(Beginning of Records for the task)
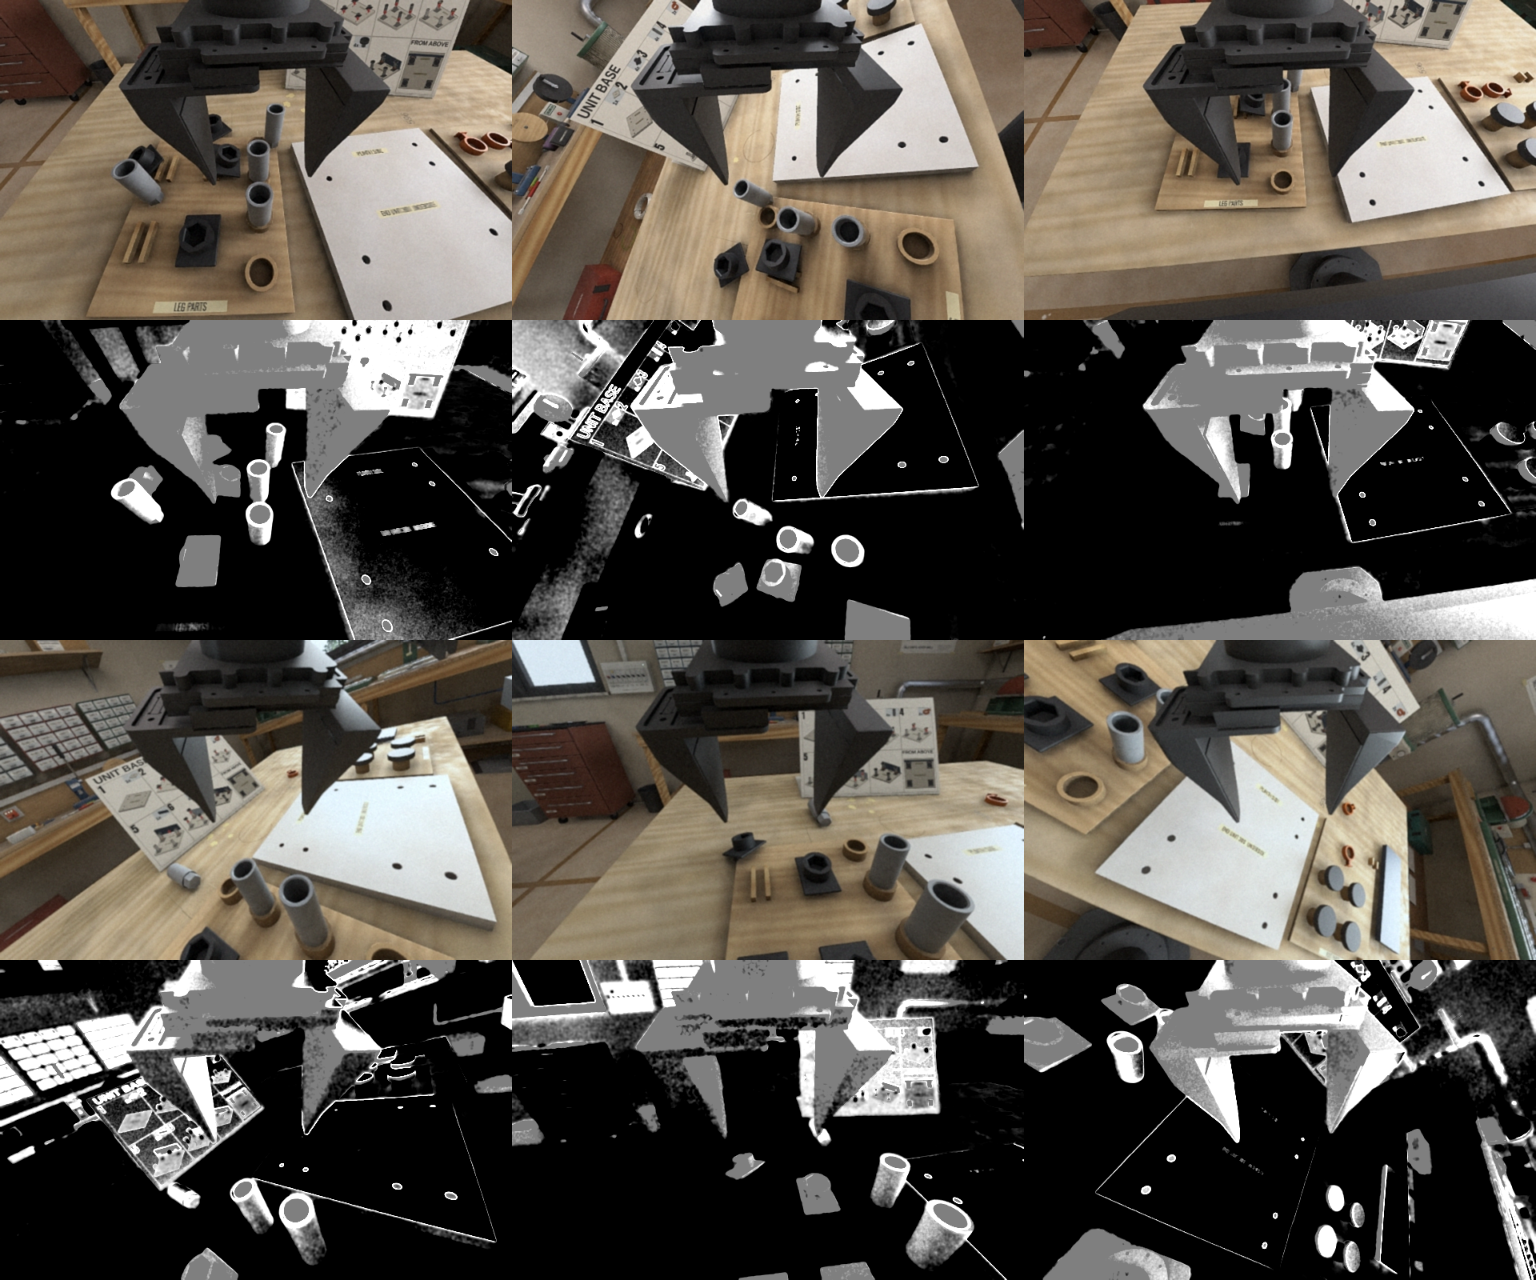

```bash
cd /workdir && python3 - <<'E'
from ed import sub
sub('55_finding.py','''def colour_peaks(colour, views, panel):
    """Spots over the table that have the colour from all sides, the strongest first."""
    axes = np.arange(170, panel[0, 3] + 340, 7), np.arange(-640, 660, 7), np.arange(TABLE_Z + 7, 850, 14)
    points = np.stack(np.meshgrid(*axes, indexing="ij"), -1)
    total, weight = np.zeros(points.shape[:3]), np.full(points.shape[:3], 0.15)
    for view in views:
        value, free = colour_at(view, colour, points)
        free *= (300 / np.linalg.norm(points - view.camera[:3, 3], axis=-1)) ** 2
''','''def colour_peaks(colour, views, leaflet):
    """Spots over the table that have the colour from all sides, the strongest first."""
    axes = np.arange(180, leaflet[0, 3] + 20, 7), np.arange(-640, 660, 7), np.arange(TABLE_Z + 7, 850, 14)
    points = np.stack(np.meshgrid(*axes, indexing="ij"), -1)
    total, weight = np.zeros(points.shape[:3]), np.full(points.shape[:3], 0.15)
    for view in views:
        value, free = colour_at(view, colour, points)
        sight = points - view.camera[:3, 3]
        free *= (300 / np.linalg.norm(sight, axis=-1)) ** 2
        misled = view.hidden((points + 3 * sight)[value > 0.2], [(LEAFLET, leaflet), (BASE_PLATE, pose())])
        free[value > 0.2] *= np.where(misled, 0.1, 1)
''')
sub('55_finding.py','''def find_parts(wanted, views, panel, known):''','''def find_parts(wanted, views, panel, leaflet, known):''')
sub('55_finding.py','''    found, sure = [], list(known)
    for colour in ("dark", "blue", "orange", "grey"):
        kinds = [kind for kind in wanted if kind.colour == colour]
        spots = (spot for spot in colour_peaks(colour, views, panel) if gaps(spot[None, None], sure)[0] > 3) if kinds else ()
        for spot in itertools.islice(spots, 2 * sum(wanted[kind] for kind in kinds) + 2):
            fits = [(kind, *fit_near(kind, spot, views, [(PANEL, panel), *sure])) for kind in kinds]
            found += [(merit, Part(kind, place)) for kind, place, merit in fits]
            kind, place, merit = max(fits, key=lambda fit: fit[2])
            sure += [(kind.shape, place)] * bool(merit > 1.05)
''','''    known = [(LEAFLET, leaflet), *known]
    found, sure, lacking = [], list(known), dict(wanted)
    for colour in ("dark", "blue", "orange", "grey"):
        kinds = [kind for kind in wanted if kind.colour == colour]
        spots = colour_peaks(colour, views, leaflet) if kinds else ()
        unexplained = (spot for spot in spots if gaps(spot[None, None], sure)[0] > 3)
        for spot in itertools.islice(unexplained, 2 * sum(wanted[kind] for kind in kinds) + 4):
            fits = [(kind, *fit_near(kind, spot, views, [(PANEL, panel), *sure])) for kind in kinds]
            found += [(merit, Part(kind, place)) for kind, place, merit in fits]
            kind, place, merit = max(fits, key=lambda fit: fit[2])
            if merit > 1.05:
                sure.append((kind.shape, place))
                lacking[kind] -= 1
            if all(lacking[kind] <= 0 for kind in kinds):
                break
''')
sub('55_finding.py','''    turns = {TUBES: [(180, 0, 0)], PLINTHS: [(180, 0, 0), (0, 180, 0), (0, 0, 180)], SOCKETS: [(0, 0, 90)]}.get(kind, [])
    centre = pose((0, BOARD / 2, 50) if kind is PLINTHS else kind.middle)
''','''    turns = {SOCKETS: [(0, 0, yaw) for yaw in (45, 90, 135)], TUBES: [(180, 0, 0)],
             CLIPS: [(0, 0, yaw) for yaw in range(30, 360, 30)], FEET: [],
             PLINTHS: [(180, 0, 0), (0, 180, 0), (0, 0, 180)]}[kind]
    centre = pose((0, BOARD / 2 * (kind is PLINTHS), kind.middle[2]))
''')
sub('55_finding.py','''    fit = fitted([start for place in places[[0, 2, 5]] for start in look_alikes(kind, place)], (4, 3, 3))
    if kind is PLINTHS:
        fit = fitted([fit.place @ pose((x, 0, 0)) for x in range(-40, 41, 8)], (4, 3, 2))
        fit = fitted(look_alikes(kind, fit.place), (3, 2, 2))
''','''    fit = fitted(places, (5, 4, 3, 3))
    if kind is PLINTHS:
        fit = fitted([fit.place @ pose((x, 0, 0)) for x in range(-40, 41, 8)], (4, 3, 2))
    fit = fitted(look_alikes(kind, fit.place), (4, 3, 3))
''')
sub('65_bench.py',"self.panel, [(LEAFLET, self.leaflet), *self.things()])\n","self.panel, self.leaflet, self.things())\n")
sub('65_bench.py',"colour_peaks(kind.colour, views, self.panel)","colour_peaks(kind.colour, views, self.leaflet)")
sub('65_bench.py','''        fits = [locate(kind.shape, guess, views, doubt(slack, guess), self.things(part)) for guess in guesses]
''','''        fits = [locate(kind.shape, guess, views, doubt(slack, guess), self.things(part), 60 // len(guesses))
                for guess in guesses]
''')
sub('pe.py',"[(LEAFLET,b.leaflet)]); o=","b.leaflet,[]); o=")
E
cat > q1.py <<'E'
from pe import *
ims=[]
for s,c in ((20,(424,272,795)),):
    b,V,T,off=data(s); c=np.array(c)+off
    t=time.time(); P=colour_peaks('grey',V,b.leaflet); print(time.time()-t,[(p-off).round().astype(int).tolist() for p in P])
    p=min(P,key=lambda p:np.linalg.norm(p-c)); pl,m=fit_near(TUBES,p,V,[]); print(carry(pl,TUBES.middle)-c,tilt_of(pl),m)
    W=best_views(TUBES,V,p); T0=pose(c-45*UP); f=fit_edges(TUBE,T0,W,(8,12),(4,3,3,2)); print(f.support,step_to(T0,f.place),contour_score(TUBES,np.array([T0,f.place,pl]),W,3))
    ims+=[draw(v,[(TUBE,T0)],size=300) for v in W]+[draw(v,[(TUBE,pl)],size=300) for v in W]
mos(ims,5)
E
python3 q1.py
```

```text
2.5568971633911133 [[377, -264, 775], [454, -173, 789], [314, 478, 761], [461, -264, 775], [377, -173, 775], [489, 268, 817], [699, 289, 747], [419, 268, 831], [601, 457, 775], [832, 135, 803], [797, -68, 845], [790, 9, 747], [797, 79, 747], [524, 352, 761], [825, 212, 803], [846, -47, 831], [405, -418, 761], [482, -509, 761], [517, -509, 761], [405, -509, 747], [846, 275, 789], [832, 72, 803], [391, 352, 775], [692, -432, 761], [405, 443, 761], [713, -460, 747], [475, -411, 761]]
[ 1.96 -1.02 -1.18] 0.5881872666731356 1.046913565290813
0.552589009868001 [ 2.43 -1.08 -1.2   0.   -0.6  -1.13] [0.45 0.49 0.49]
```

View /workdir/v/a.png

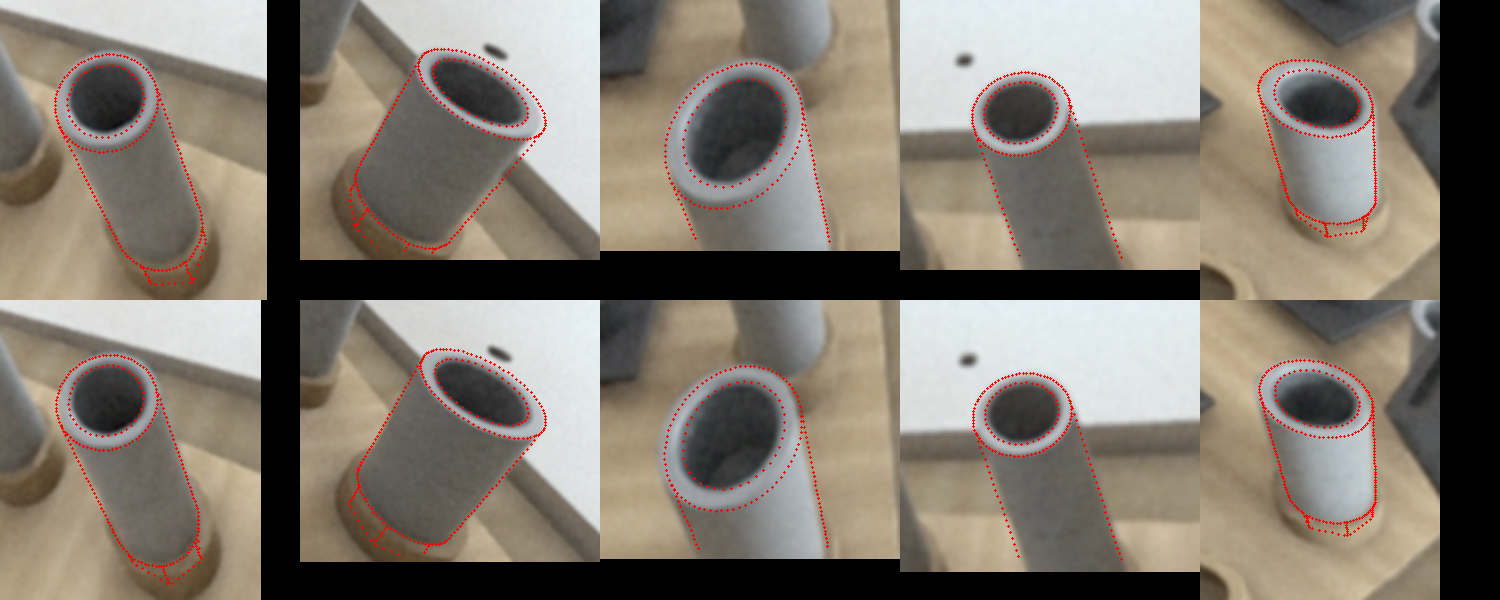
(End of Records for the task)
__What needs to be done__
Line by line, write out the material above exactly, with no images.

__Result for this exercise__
```bash
cd /workdir && python3 - <<'E'
from ed import sub
sub('55_finding.py','''def colour_peaks(colour, views, panel):
    """Spots over the table that have the colour from all sides, the strongest first."""
    axes = np.arange(170, panel[0, 3] + 340, 7), np.arange(-640, 660, 7), np.arange(TABLE_Z + 7, 850, 14)
    points = np.stack(np.meshgrid(*axes, indexing="ij"), -1)
    total, weight = np.zeros(points.shape[:3]), np.full(points.shape[:3], 0.15)
    for view in views:
        value, free = colour_at(view, colour, points)
        free *= (300 / np.linalg.norm(points - view.camera[:3, 3], axis=-1)) ** 2
''','''def colour_peaks(colour, views, leaflet):
    """Spots over the table that have the colour from all sides, the strongest first."""
    axes = np.arange(180, leaflet[0, 3] + 20, 7), np.arange(-640, 660, 7), np.arange(TABLE_Z + 7, 850, 14)
    points = np.stack(np.meshgrid(*axes, indexing="ij"), -1)
    total, weight = np.zeros(points.shape[:3]), np.full(points.shape[:3], 0.15)
    for view in views:
        value, free = colour_at(view, colour, points)
        sight = points - view.camera[:3, 3]
        free *= (300 / np.linalg.norm(sight, axis=-1)) ** 2
        misled = view.hidden((points + 3 * sight)[value > 0.2], [(LEAFLET, leaflet), (BASE_PLATE, pose())])
        free[value > 0.2] *= np.where(misled, 0.1, 1)
''')
sub('55_finding.py','''def find_parts(wanted, views, panel, known):''','''def find_parts(wanted, views, panel, leaflet, known):''')
sub('55_finding.py','''    found, sure = [], list(known)
    for colour in ("dark", "blue", "orange", "grey"):
        kinds = [kind for kind in wanted if kind.colour == colour]
        spots = (spot for spot in colour_peaks(colour, views, panel) if gaps(spot[None, None], sure)[0] > 3) if kinds else ()
        for spot in itertools.islice(spots, 2 * sum(wanted[kind] for kind in kinds) + 2):
            fits = [(kind, *fit_near(kind, spot, views, [(PANEL, panel), *sure])) for kind in kinds]
            found += [(merit, Part(kind, place)) for kind, place, merit in fits]
            kind, place, merit = max(fits, key=lambda fit: fit[2])
            sure += [(kind.shape, place)] * bool(merit > 1.05)
''','''    known = [(LEAFLET, leaflet), *known]
    found, sure, lacking = [], list(known), dict(wanted)
    for colour in ("dark", "blue", "orange", "grey"):
        kinds = [kind for kind in wanted if kind.colour == colour]
        spots = colour_peaks(colour, views, leaflet) if kinds else ()
        unexplained = (spot for spot in spots if gaps(spot[None, None], sure)[0] > 3)
        for spot in itertools.islice(unexplained, 2 * sum(wanted[kind] for kind in kinds) + 4):
            fits = [(kind, *fit_near(kind, spot, views, [(PANEL, panel), *sure])) for kind in kinds]
            found += [(merit, Part(kind, place)) for kind, place, merit in fits]
            kind, place, merit = max(fits, key=lambda fit: fit[2])
            if merit > 1.05:
                sure.append((kind.shape, place))
                lacking[kind] -= 1
            if all(lacking[kind] <= 0 for kind in kinds):
                break
''')
sub('55_finding.py','''    turns = {TUBES: [(180, 0, 0)], PLINTHS: [(180, 0, 0), (0, 180, 0), (0, 0, 180)], SOCKETS: [(0, 0, 90)]}.get(kind, [])
    centre = pose((0, BOARD / 2, 50) if kind is PLINTHS else kind.middle)
''','''    turns = {SOCKETS: [(0, 0, yaw) for yaw in (45, 90, 135)], TUBES: [(180, 0, 0)],
             CLIPS: [(0, 0, yaw) for yaw in range(30, 360, 30)], FEET: [],
             PLINTHS: [(180, 0, 0), (0, 180, 0), (0, 0, 180)]}[kind]
    centre = pose((0, BOARD / 2 * (kind is PLINTHS), kind.middle[2]))
''')
sub('55_finding.py','''    fit = fitted([start for place in places[[0, 2, 5]] for start in look_alikes(kind, place)], (4, 3, 3))
    if kind is PLINTHS:
        fit = fitted([fit.place @ pose((x, 0, 0)) for x in range(-40, 41, 8)], (4, 3, 2))
        fit = fitted(look_alikes(kind, fit.place), (3, 2, 2))
''','''    fit = fitted(places, (5, 4, 3, 3))
    if kind is PLINTHS:
        fit = fitted([fit.place @ pose((x, 0, 0)) for x in range(-40, 41, 8)], (4, 3, 2))
    fit = fitted(look_alikes(kind, fit.place), (4, 3, 3))
''')
sub('65_bench.py',"self.panel, [(LEAFLET, self.leaflet), *self.things()])\n","self.panel, self.leaflet, self.things())\n")
sub('65_bench.py',"colour_peaks(kind.colour, views, self.panel)","colour_peaks(kind.colour, views, self.leaflet)")
sub('65_bench.py','''        fits = [locate(kind.shape, guess, views, doubt(slack, guess), self.things(part)) for guess in guesses]
''','''        fits = [locate(kind.shape, guess, views, doubt(slack, guess), self.things(part), 60 // len(guesses))
                for guess in guesses]
''')
sub('pe.py',"[(LEAFLET,b.leaflet)]); o=","b.leaflet,[]); o=")
E
cat > q1.py <<'E'
from pe import *
ims=[]
for s,c in ((20,(424,272,795)),):
    b,V,T,off=data(s); c=np.array(c)+off
    t=time.time(); P=colour_peaks('grey',V,b.leaflet); print(time.time()-t,[(p-off).round().astype(int).tolist() for p in P])
    p=min(P,key=lambda p:np.linalg.norm(p-c)); pl,m=fit_near(TUBES,p,V,[]); print(carry(pl,TUBES.middle)-c,tilt_of(pl),m)
    W=best_views(TUBES,V,p); T0=pose(c-45*UP); f=fit_edges(TUBE,T0,W,(8,12),(4,3,3,2)); print(f.support,step_to(T0,f.place),contour_score(TUBES,np.array([T0,f.place,pl]),W,3))
    ims+=[draw(v,[(TUBE,T0)],size=300) for v in W]+[draw(v,[(TUBE,pl)],size=300) for v in W]
mos(ims,5)
E
python3 q1.py
```

```text
2.5568971633911133 [[377, -264, 775], [454, -173, 789], [314, 478, 761], [461, -264, 775], [377, -173, 775], [489, 268, 817], [699, 289, 747], [419, 268, 831], [601, 457, 775], [832, 135, 803], [797, -68, 845], [790, 9, 747], [797, 79, 747], [524, 352, 761], [825, 212, 803], [846, -47, 831], [405, -418, 761], [482, -509, 761], [517, -509, 761], [405, -509, 747], [846, 275, 789], [832, 72, 803], [391, 352, 775], [692, -432, 761], [405, 443, 761], [713, -460, 747], [475, -411, 761]]
[ 1.96 -1.02 -1.18] 0.5881872666731356 1.046913565290813
0.552589009868001 [ 2.43 -1.08 -1.2   0.   -0.6  -1.13] [0.45 0.49 0.49]
```

View /workdir/v/a.png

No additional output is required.